Der Dollar darf nicht fallen

Ist der Euro schwach? Oder ist der Dollar so stark? Die Tatsache, dass das Währungspaar EUR/USD auf den niedrigsten Stand in vier Wochen gefallen ist, lässt Investoren Fragen stellen. Gemessen an den führenden Indikatoren Deutschlands und der Geschäftstätigkeit in Europa steigt die Wirtschaft der Eurozone allmählich von den Knien auf. Der Zeitpunkt und der Umfang des Plans der Europäischen Zentralbank zur geldpolitischen Lockerung bleiben gleich: Der Markt erwartet, dass dies im Juni beginnen wird und die Zentralbank bis Ende 2024 den Einlagenzinssatz um 75 BP senkt. Vielleicht liegt der Grund für den Höchststand des Währungspaars in der Stärke des Dollars?

Angesichts der Beharrlichkeit der Prognosen des FOMC für Dezember und der Aussage des Vorsitzenden der Federal Reserve, Jerome Powell, dass sie bald gesenkt werden, war es schwer, auf eine Rallye im USD-Index zu zählen. Dennoch ist der Devisenmarkt kein Theater mit einem Schauspieler. Es reicht nicht aus, nur den US-Dollar und die Fed zu verfolgen. Man muss auch wissen, was andere Zentralbanken tun und vorhaben.

Dynamik der Prognosen der Fed für den Bundesfondszinssatz

In dieser Hinsicht wurde der plötzliche Zinsschnitt der Schweizerischen Nationalbank von 1,75 % auf 1,5 % zu einer Art Katalysator, der eine Kettenreaktion auslöste. Wenn andere Zentralbanken nicht darauf warten, dass die Fed den ersten Schritt unternimmt, wird es anfangen, Währungskriege zu ähneln. Eine Lockerung der Geldpolitik ist kein Mittel zur Abwertung der Währung, was exportfreundlich ist. Ihr Nebeneffekt ist jedoch eine schwächere Währung. Wenn die EZB und andere Zentralbanken dem Beispiel der SNB folgen, könnte die Flucht der Anleger in den US-Dollar den Prozess des EUR/USD-Gipfels beschleunigen.
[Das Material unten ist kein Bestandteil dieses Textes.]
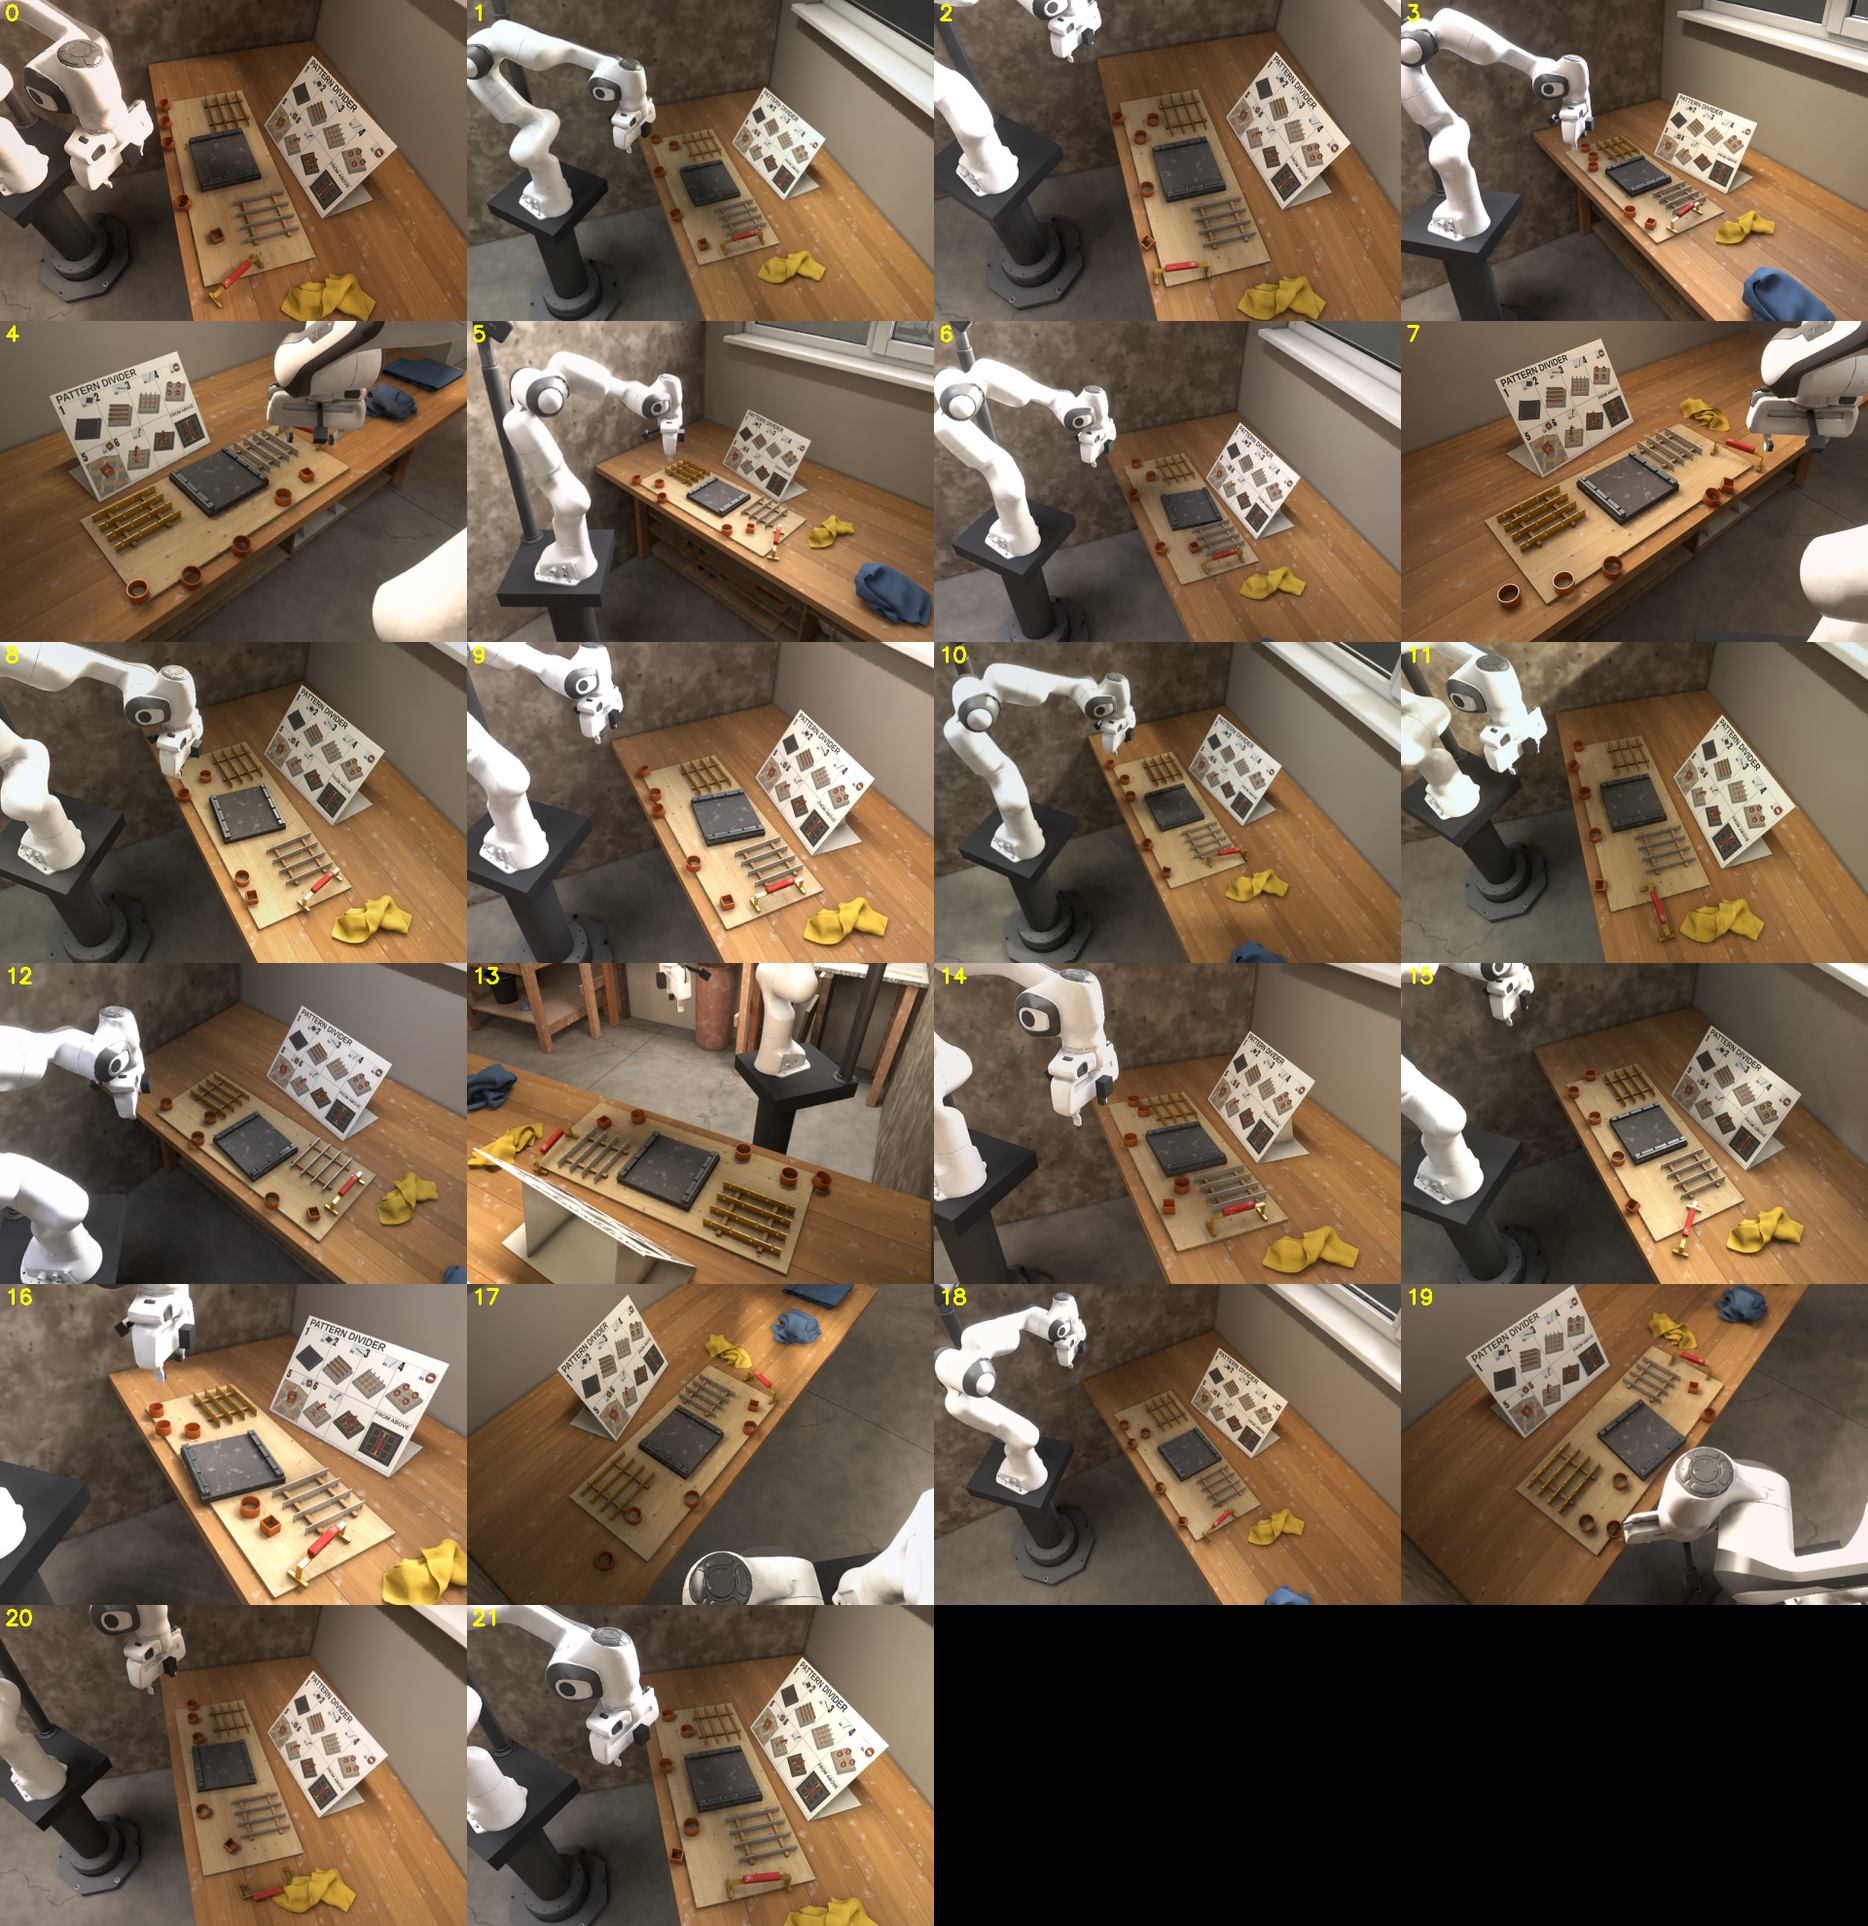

Was die Fed betrifft, redet sie viel, aber in Wirklichkeit könnte sie am Ende viel weniger tun. Powell betonte in seinen jüngsten Reden mehrmals, dass der Bundesfondsatz angesichts des Anstiegs der Arbeitslosigkeit sinken könnte. Lesen Sie dies als Reaktion auf die Abschwächung der US-Wirtschaft. Tatsächlich sind die realen Zinssätze derzeit hoch und begrenzen das Wirtschaftswachstum. Die Passivität der Fed könnte zu einer Rezession führen, wie durch die Ausbiegung der Renditekurve aus der Inversion belegt wird.

US-Renditekurvendynamik

Ein kompromissloser Ansatz. Du kannst alles sagen, was du möchtest. Allerdings wird der Dollar erst dann zu schwächen beginnen, wenn die Fed die Einführung einer geldpolitischen Lockerung ankündigt. In diesem Fall sollten risikoreiche Anlagen gewinnen und diejenigen, die auf den USD-Index setzen, verlieren. Die Frage ist, wann genau dieses Ereignis eintreten wird.

Ende 2023 setzten Investoren auf den März, doch sie haben sich verkalkuliert. Ende des ersten Frühlingsmonats wurde viel über Juni gesprochen. Wenn jedoch die US-Inflation weiter ansteigt, wäre es für mich keine Überraschung, wenn sich die Prognose von Nordea Markets für die erste Zinssenkung im September bewahrheiten würde. Das ist dann eine ganz andere Geschichte für den US-Dollar. Bullischer.

Technisch gesehen hat der EUR/USD auf dem Tageschart eine Erholung verzeichnet, nachdem er am unteren Rand der angemessenen Preisspanne von 1,0800-1,0925 abgeprallt ist. Solange die Kurse unter 1,0855 bleiben, behalten wir den Fokus darauf, bestehende Shortpositionen aufzubauen.